I faced her. “Do you know something or is that just more doom and gloom?”

Cormac said, “It’s that we can’t get out of here without Grace leading us. She’s got the key to the place. Until we find her, we’re stuck.”

Chapter 9

I BACKTRACKED, LETTING the others follow me as they would, until I came to that first intersection. Or what should have been that first intersection, the one that led to the closet and the storeroom where we found the nine-tailed fox. The light was almost nonexistent now, and I was seeing the place through wolfish eyes. Maybe that was why I didn’t recognize it. I couldn’t have taken another wrong turn. I heard the others come up behind me, stepping softly, breaths echoing against the stone. The light from Cormac’s lantern pressed forward like a wall.

Crouching, I took in the smells. I caught the other werewolf pack, their maleness and foreignness; their ill intent in hunting us, all musky and sour, full of adrenaline. I took in our own smells: the chill of the vampire, Cormac’s human warmth, the familiar scent of Ben. I thought I even caught a hint of Grace—a trace of what her store smelled like, retail scents of cardboard packaging and money overlaid with the smoke from her candle. But when I tried to follow it, her trail vanished, as if she had simply taken off from the spot and flown away.

There should have been pools of freshly spilled blood, its odor wafting through the tunnels. I only smelled the drying blood smeared all over Ben and me.

I pressed my hands against the rough brick. It was hard not to feel as if the walls were closing in on me, or imagine unseen gazes of otherworldly spirits drawing closer, the skittering of movement growing louder. It was beginning to sound like laughter.

“What have you gotten us into?” I said to Anastasia. Growled, rather.

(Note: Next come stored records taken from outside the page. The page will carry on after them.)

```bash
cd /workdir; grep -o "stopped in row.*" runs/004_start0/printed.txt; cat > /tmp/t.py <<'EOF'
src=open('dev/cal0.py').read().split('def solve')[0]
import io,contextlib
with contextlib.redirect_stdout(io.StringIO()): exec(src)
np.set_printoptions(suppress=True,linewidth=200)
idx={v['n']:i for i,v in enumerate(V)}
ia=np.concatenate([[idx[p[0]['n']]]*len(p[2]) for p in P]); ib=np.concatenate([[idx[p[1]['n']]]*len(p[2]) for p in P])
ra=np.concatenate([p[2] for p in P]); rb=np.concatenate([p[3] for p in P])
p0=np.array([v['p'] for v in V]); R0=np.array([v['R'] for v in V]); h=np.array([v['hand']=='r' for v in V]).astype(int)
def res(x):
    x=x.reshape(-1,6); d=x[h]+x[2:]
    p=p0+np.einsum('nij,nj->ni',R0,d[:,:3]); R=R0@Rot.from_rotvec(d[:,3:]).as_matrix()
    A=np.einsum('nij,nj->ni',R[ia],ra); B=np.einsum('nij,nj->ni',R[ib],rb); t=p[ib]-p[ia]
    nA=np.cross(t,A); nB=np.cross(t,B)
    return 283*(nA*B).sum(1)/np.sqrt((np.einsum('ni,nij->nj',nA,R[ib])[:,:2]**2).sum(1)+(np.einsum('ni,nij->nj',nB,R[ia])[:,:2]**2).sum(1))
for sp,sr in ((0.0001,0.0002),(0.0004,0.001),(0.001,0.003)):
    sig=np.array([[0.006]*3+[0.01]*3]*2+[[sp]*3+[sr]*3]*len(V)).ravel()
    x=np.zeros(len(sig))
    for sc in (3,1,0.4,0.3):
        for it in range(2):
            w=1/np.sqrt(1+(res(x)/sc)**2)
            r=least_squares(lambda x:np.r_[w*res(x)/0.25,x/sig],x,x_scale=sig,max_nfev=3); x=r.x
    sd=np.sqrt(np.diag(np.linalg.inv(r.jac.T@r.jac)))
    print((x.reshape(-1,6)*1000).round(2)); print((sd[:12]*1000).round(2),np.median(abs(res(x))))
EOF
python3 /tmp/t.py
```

“You knew the risks,” she said.

The risks being that something completely unexpected and bizarre would happen? Okay, then. “‘It’s Roman, he’s taking over the world,’ you said. ‘Okay, I’m on the way,’ like I’m some kind of superhero. When am I going to learn?” I started marching, following the wall. It couldn’t go on forever. “There’s got to be a way out of here.”

“Kitty,” Ben called, and I stopped. That was all he had to say. Taking a breath, I calmed myself.

Anastasia sounded tired when she said, “I called you because I don’t have anyone else to turn to. Not anymore.” She was supposed to have her protégé and her servant, Gemma and Dorian. But she’d led them into a trap and gotten them killed.

She’d done the smart thing, bringing a guide here to make sure we had a way into and out of whatever magical cubbyhole this was. I was the one who’d chased Grace off—for her own good, of course. From a certain point of view this was my fault.

Pointing fingers wasn’t going to get us out of here.

A few paces behind us, Cormac had set down the lantern and by its light was drawing on the floor with a piece of chalk. Along with the amulets and charms, he evidently carried chalk in his pockets now, too.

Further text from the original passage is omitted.